De son côté, Audencia met à l’honneur l’interdisciplinarité avec, par exemple, la création du diplôme Acteur de la Transition Energétique en partenariat avec l’école d’ingénieurs Centrale Nantes et l’École Nationale Supérieure d’Architecture de Nantes. Signature de la Global Compact en 2004, obtention du label LUCIE en 2013 et en 2021, lancement de la Chaire Impact Positif… L’école nantaise a pleinement intégré les enjeux sociétaux et environnementaux au cœur de sa stratégie pédagogique. « Bien sûr, cela n’est pas encore suffisant ! Mais j’ai le sentiment que la crise Covid a accéléré les choses. Nous avons d’ailleurs créé en cette période, l’école de la transition écologique, Gaïa, par laquelle vont passer tous nos étudiants pour développer des compétences en la matière. »
Après la transition écologique dans les grandes écoles, les entreprises
Alors formés, les étudiants peuvent challenger positivement les entreprises pour qu’elles s’améliorent. « Ils savent qu’aucune n’est parfaite et ils ne veulent pas qu’elles se prétendent comme telles. Ils apprécient une marque comme Veja, qui ose avouer sur une page de son site tout ce qu’elle fait de mal et tout ce qu’elle a besoin d’améliorer » relève Caroline Renoux, fondatrice et CEO du cabinet Birdeo, qui regrette cependant la pénurie de compétences. « Les étudiants et les jeunes diplômés ont envie de transformer les choses, tout comme les entreprises prennent globalement conscience qu’il faut le faire, mais ils sont encore trop peu à avoir les compétences nécessaires pour relever ces enjeux. » Plus pour longtemps ?
France 2030 : qu’en disent-ils ?
Les échanges se poursuivent autour du plan France 2030. Ce plan d’investissement pour demain suit 10 objectifs pour mieux comprendre, mieux vivre, mieux produire à horizon 2030. Nicolas Graves n’en est pas tout à fait satisfait. « Seule la question de la transition énergétique est abordée. La biodiversité est ignorée alors que c’est un sujet de grande ampleur. C’est pour le moment du solutionnisme technologique, certains enjeux étant laissés de côté. » Carole Deumié rejoint Nicolas. « Les grands points sont listés mais j’attends plus d’éléments sur les enjeux humains et sociaux qui font partie de l’équation à poser. » Christophe Germain préfère quant à lui voir le verre à moitié plein et reste optimiste. « Une stratégie a été définie avec des axes et des ressources prévisionnelles allouées à chacun de ces axes. Maintenant, il faut voir la qualité de la mise en œuvre. » Avis partagé par Caroline Renoux. « Il y a la France, mais surtout l’Europe. Elle doit prendre sa place, comme elle l’a fait avec la taxonomie verte, qui a le mérite de dessiner quelque chose au niveau européen sur le nouveau capitalisme souhaité par les jeunes générations. »

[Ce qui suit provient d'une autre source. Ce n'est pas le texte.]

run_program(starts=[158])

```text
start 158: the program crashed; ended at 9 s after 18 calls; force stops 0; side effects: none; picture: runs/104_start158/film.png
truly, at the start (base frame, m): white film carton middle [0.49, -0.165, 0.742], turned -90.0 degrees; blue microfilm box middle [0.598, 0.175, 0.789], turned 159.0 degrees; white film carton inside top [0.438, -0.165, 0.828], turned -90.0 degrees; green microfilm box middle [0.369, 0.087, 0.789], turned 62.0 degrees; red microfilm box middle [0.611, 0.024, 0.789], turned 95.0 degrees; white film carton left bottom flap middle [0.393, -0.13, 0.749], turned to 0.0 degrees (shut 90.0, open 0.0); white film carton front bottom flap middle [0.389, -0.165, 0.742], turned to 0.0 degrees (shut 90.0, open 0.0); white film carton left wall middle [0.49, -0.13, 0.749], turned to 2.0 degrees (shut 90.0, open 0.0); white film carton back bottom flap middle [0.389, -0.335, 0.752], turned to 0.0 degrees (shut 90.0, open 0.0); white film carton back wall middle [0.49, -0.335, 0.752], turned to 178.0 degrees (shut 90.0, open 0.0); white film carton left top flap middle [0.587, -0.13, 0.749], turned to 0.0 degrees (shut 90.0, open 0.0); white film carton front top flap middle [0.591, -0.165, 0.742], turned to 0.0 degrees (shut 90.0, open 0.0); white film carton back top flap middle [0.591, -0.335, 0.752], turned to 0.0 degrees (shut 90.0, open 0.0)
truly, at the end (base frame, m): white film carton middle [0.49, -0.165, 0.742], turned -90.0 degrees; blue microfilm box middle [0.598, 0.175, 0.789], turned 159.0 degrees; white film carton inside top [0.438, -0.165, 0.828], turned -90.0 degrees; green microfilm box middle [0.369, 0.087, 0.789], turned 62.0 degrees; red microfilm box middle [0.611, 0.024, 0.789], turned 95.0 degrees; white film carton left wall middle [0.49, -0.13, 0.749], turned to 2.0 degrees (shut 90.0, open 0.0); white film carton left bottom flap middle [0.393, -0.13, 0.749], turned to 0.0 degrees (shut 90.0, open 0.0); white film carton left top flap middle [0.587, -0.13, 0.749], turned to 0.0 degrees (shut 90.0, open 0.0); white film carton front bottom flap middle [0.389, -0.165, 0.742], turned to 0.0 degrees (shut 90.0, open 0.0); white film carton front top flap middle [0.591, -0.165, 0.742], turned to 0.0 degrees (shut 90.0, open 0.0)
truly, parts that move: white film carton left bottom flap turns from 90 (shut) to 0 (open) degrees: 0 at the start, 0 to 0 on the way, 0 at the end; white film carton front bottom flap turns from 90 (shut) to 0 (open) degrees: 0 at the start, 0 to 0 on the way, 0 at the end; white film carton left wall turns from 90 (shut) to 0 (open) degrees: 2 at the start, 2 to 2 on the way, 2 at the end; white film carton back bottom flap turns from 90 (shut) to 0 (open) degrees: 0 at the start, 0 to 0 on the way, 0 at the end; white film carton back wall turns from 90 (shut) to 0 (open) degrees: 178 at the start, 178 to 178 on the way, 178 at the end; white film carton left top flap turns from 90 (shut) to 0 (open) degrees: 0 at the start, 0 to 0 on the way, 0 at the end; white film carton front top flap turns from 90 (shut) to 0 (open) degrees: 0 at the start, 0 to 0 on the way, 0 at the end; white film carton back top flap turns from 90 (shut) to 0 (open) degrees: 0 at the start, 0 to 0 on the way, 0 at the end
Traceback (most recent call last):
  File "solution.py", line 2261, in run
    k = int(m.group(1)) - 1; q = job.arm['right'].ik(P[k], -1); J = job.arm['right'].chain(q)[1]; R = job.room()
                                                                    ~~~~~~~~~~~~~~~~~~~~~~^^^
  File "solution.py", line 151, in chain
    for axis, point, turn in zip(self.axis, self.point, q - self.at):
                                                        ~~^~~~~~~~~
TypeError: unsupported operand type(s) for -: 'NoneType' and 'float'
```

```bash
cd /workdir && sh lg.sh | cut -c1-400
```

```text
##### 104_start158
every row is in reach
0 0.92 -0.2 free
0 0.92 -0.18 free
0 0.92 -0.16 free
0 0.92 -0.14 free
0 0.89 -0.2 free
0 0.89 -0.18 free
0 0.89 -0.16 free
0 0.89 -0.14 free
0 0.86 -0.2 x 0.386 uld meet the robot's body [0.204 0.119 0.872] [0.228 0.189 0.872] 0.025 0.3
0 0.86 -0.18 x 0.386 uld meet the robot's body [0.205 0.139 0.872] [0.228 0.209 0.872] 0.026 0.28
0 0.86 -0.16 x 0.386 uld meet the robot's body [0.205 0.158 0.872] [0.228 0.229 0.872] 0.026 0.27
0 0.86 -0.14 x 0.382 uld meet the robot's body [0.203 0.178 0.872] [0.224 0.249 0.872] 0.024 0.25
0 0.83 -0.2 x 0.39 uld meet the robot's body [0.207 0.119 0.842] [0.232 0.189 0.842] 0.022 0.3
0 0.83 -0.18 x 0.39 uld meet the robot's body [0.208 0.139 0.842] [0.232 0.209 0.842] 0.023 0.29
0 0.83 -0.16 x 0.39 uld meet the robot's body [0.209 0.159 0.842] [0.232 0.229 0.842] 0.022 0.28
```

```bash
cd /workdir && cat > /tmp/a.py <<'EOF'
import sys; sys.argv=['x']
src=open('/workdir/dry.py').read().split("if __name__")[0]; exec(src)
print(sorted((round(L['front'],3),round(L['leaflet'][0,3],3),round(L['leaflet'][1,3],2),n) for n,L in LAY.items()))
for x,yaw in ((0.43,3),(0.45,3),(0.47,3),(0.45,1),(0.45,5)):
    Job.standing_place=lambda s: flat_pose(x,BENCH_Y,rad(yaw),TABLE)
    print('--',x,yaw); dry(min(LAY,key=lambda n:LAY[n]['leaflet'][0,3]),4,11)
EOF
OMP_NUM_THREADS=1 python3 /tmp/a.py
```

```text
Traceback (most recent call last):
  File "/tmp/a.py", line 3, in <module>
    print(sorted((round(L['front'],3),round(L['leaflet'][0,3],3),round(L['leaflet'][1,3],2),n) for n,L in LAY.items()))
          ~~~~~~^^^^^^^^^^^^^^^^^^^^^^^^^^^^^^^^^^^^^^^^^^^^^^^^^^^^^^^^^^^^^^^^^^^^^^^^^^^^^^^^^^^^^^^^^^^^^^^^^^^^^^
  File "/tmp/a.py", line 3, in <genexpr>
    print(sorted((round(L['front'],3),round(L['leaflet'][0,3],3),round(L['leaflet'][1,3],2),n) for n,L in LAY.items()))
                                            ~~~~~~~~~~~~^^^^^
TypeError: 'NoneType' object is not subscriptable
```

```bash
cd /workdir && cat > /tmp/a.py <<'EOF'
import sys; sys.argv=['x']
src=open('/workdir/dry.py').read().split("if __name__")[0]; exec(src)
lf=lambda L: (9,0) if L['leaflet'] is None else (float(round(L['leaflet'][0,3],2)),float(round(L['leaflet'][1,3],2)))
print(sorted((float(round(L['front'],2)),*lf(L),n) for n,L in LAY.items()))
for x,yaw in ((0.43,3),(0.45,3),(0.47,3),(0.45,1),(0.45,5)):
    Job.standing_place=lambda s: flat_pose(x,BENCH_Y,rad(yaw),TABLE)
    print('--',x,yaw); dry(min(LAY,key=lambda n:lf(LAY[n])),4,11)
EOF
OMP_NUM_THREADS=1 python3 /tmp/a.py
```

Première étape : apprendre le vocabulaire
Selon la dernière enquête d’Ipsos et la Fondation Collège de France, les connaissances des 18-35 ans s’avèrent encore assez limitées sur ces sujets. 46 % déclarent ne pas bien connaître la signification de l’expression « gaz à effet de serre », 55 % celle d’« empreinte écologique ». « Les jeunes ont envie d’aller dans les entreprises pour faire bouger les choses. Pourtant, ils savent à peine en parler » regrette Nicolas Graves, étudiant.